McGill University: Using online ads to spot human trafficking
Researchers at McGill University and Carnegie Mellon University (CMU) have designed an algorithm that detects organized human trafficking activity in online escort advertisements. Advertising is one the most common use of technology for human trafficking purposes.
A majority of the victims are advertised online and have no input into the wording used in the advertisements posted for them by their pimp, who usually controls over 4 to 6 victims, says Reihaneh Rabbany, Assistant Professor at McGill’s School of Computer Science and Canada CIFAR AI chair. This leads to similar phrasing and duplication among listings which can be used to detect organized activity.
The proposed algorithm, called InfoShield, can put millions of advertisements together and highlight the common parts,” adds Christos Faloutsos, Fredkin Professor at CMU’s School of Computer Science, and the CMU project lead. “If the ad have a lot of things in common, it’s not guaranteed, but it’s highly likely that it is something suspicious.” This algorithm could help law enforcement direct their investigations and better identify human traffickers and their victims.

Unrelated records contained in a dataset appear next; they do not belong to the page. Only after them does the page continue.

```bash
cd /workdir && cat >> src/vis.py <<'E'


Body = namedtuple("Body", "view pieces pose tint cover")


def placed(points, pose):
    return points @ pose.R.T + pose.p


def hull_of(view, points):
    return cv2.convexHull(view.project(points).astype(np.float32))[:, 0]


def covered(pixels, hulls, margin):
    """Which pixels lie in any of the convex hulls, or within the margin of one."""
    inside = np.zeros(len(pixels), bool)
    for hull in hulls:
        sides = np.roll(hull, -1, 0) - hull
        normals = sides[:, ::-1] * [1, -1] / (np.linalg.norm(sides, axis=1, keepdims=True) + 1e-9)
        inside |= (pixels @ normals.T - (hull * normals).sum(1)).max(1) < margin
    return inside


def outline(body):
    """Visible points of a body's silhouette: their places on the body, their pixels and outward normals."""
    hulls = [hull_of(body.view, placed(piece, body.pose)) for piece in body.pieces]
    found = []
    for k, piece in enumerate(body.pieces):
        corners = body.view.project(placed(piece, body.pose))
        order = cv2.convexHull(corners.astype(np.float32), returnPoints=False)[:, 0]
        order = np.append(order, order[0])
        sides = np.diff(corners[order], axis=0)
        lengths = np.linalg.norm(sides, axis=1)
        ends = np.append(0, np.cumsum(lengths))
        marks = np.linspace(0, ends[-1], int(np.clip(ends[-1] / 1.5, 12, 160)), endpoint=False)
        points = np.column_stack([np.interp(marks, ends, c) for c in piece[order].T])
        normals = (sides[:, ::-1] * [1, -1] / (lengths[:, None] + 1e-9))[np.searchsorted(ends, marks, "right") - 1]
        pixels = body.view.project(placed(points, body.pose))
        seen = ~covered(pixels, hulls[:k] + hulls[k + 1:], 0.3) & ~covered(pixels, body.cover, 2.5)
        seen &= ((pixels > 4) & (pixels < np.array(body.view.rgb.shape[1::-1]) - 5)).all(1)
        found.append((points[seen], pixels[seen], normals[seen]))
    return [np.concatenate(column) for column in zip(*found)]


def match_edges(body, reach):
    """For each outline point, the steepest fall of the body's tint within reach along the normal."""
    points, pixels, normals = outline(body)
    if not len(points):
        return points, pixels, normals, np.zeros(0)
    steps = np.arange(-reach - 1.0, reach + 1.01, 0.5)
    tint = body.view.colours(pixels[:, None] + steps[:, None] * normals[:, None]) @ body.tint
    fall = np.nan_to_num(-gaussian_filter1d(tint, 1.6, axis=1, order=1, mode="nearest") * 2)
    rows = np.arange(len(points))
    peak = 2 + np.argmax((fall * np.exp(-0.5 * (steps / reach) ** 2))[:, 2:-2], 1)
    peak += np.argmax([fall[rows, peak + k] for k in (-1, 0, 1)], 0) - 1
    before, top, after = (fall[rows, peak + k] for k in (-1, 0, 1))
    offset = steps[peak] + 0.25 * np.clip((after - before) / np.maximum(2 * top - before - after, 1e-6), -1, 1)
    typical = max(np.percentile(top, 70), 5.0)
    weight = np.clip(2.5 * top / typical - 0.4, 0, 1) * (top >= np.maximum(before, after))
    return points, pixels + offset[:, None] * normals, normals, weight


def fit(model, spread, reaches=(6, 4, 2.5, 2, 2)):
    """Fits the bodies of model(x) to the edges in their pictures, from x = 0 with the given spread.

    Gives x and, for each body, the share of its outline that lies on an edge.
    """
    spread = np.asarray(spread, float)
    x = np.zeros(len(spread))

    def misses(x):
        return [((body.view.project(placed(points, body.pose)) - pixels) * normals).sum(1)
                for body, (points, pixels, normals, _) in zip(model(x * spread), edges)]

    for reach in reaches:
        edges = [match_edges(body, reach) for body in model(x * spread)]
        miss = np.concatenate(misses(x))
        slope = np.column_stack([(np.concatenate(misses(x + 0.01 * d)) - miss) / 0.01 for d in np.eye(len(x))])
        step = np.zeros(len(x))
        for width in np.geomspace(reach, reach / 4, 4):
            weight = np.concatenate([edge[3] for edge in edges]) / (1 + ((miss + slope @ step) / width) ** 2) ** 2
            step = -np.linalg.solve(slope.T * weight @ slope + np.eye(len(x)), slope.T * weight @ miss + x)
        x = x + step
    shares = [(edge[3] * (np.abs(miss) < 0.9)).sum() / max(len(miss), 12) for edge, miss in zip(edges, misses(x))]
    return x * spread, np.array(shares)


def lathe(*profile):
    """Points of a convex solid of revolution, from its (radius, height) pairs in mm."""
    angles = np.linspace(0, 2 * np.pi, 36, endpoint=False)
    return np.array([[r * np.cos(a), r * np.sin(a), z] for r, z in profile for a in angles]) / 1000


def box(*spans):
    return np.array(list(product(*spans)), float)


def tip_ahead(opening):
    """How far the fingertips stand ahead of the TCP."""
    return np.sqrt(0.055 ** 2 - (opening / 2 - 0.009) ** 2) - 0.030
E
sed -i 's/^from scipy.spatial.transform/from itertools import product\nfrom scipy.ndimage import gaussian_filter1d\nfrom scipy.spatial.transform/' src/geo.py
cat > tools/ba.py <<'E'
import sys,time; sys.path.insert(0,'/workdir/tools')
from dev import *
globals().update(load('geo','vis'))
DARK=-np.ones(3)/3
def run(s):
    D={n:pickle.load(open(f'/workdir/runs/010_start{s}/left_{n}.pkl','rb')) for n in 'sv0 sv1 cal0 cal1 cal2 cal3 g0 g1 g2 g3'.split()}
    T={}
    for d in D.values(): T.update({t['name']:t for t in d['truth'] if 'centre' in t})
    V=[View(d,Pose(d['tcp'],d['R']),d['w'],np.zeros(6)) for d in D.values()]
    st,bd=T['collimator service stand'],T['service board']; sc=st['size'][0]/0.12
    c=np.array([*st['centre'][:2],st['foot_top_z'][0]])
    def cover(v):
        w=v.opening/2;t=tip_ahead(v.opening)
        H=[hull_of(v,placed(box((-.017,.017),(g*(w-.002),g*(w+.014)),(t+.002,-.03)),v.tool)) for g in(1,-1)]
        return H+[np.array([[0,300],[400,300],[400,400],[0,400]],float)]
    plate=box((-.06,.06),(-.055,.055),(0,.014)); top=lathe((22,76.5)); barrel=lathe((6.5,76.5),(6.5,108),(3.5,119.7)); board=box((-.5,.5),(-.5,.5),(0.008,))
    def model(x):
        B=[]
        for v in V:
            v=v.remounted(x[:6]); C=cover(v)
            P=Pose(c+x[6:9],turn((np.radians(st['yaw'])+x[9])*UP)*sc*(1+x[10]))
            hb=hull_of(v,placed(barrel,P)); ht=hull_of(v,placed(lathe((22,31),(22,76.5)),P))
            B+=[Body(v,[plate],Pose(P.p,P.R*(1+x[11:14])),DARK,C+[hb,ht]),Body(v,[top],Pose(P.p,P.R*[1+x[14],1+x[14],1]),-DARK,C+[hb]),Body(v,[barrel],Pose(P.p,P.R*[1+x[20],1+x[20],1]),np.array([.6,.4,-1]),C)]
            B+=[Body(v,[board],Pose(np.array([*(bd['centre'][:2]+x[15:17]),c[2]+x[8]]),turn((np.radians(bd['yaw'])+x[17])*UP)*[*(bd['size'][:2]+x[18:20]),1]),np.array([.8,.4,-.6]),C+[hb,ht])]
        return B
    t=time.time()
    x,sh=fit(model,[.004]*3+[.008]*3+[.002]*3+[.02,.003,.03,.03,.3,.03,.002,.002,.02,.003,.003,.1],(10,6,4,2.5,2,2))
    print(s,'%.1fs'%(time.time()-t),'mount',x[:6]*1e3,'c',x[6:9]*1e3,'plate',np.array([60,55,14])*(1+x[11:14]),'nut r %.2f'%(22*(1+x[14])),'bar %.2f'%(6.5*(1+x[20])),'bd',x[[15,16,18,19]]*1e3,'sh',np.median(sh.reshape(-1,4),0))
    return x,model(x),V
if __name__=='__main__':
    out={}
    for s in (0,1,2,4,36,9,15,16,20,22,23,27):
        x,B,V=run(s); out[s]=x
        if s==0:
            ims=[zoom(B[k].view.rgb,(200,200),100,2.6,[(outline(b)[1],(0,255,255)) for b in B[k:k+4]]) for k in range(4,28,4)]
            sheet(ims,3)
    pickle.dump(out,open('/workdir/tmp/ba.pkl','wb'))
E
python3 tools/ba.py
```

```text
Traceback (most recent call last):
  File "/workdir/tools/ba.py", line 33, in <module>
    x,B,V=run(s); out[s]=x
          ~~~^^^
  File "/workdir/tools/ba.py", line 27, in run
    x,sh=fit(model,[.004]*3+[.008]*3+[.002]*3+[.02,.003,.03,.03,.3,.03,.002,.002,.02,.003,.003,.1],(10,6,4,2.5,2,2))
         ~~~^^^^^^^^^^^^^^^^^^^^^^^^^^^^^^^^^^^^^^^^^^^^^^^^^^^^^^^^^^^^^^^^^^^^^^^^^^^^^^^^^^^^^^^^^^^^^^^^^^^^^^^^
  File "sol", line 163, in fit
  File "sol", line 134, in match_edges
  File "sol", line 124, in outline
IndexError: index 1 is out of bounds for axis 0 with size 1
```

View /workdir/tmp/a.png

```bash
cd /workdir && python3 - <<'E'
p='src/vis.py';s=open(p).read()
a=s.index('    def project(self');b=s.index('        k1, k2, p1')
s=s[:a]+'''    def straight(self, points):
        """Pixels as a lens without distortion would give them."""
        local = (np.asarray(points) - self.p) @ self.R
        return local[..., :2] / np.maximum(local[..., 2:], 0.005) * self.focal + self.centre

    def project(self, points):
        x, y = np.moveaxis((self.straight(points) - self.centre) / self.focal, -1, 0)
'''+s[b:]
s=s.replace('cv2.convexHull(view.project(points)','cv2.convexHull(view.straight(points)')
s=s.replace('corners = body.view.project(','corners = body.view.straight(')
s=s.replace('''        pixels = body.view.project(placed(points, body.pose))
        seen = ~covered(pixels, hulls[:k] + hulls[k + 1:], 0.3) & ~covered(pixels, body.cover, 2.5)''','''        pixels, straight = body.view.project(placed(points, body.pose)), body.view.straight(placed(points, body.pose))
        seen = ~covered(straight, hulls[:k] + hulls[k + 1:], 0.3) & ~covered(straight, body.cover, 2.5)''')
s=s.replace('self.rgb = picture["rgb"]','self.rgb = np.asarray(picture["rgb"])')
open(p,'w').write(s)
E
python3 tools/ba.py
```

According to the International Labor Organization, an estimated 24.9 million people are trapped in forced labor. Of those, 55% are women and girls trafficked in the commercial sex industry. In the past decade, human trafficking cases have been in the rise in Canada and in response to that the Canadian government (in collaboration with RCMP) has launched a “National Strategy to Combat Human Trafficking 2019-2024”, with one of the focus areas being the need for technological advancements and research. The Infoshield algorithm is taking a step in this direction.
“Human trafficking is a dangerous societal problem which is difficult to tackle,” explains lead authors Catalina Vajiac and Meng-Chieh Lee. “By looking for small clusters of ads that contain similar phrasing rather than analyzing standalone ads, we’re finding the groups of ads that are most likely to be organized activity, which is a strong signal of (human trafficking).”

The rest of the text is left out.